She called out to him endlessly, chasing after her memories
of him, as if by catching one she might bring him back to life.
She saw him race away, spectral, phantasmagoric. Parts of him
appeared and faded in the air before her, blurred and distant
images from times gone by. She saw herself give chase as she
had so many times when they had played at being Tracker and
prey, when they had practiced the lessons of staying alive. She
saw herself that last day in the Tirfing before Cogline had ap-
peared and everything had changed forever, skirting the shores
of the Myrian, searching for signs. She watched him drop from
the trees, huge, silent, and quick.
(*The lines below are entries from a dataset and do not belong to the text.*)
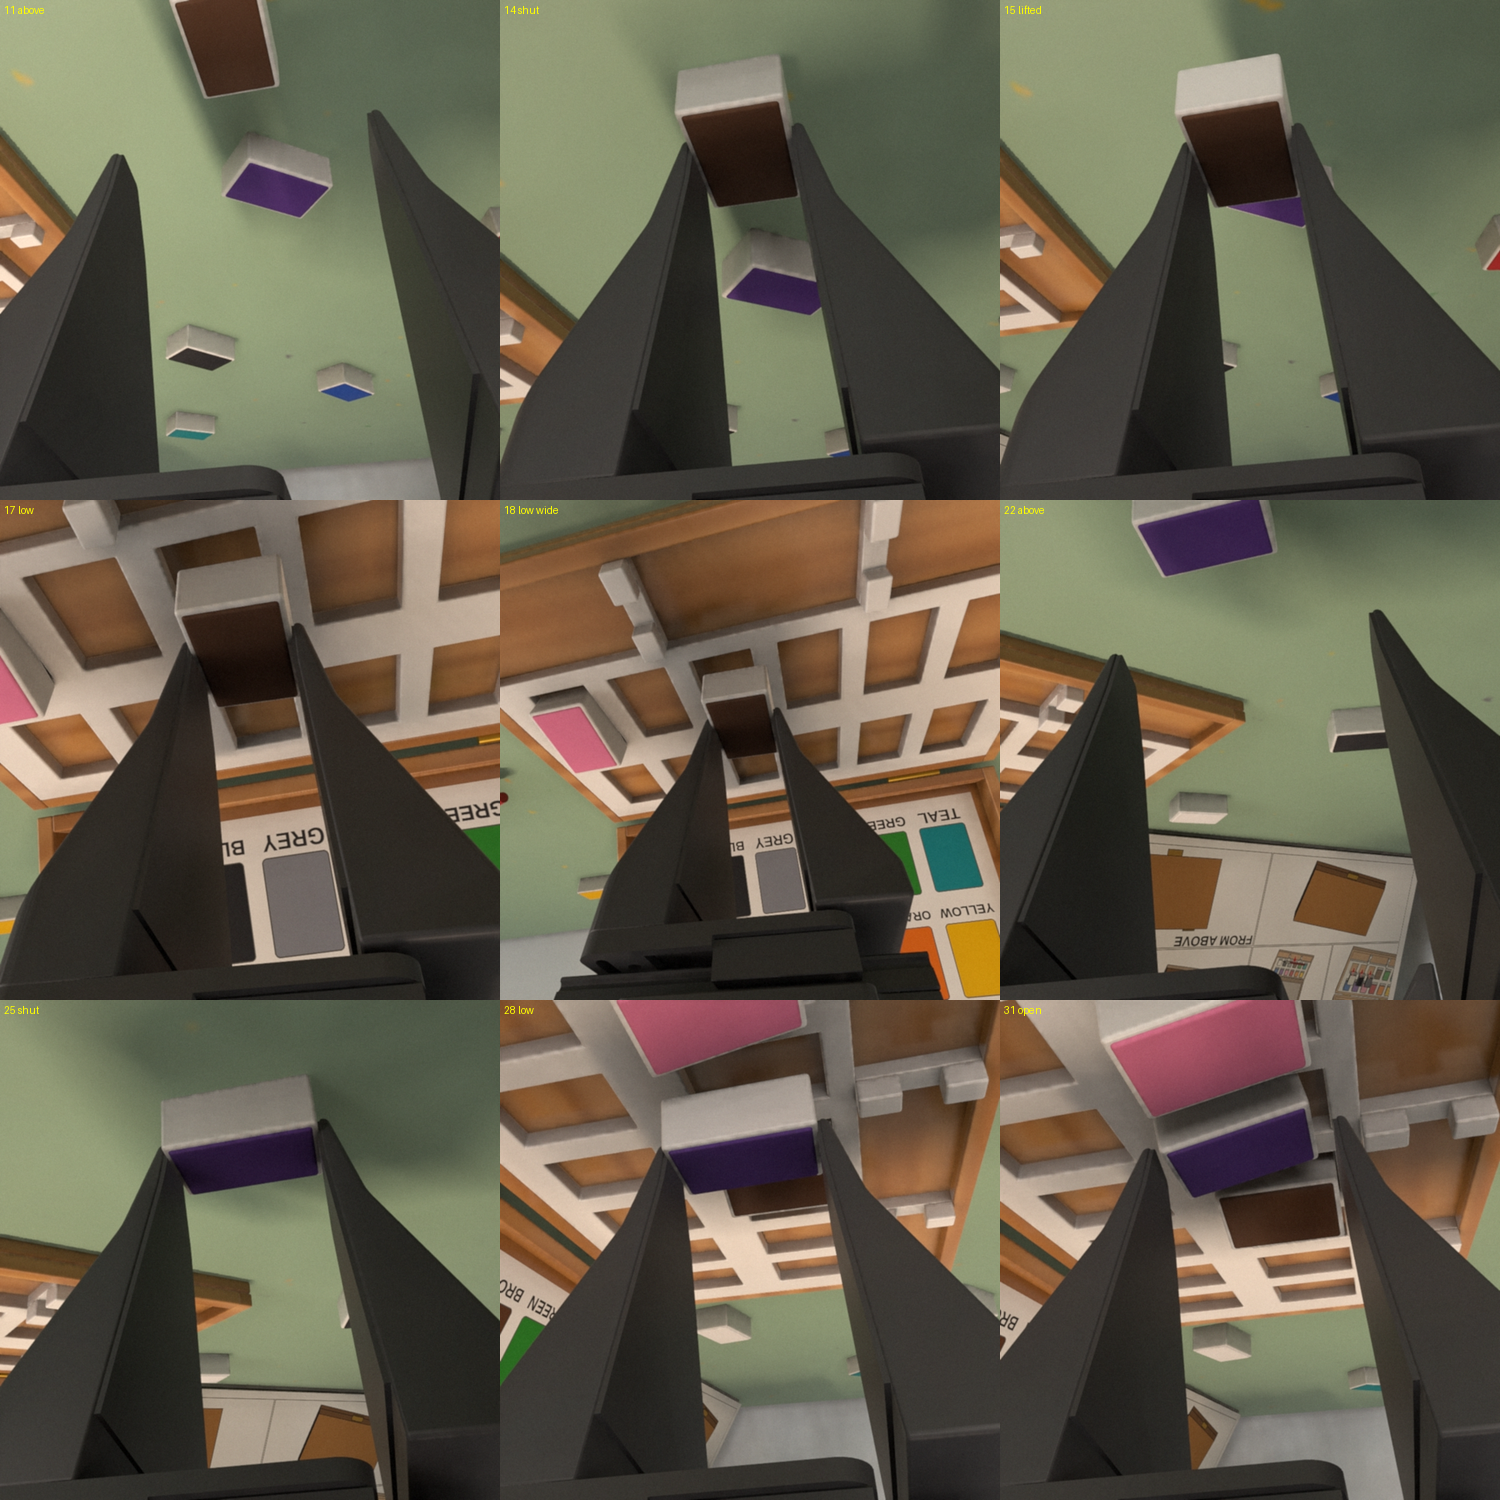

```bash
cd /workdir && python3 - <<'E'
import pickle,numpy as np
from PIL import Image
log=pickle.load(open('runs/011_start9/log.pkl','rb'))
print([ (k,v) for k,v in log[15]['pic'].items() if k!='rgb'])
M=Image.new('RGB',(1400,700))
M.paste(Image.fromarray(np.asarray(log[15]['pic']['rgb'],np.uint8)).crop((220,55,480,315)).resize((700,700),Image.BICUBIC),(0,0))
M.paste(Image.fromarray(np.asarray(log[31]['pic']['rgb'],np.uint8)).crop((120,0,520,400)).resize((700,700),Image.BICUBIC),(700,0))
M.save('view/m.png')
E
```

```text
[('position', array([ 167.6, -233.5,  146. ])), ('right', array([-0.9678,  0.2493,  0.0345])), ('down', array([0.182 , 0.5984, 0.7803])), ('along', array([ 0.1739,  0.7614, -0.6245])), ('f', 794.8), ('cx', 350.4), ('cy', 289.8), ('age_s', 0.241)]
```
She felt him grapple for her,
felt herself slip away, felt her long knife rise and descend. She
heard herself laugh. You’re dead, Garth.
And now he really was.
Somehow-it was never entirely clear-she stumbled upon
the others of the little company, the few who remained alive,
Triss, the last of the Elves, the last besides herself, and Stresa
and Faun. She careened into them, spun away angrily as if they
were hindrances, and kept going. They came after her, of course,
running to catch up, calling out urgently, asking what was
wrong, what had happened, where was Garth?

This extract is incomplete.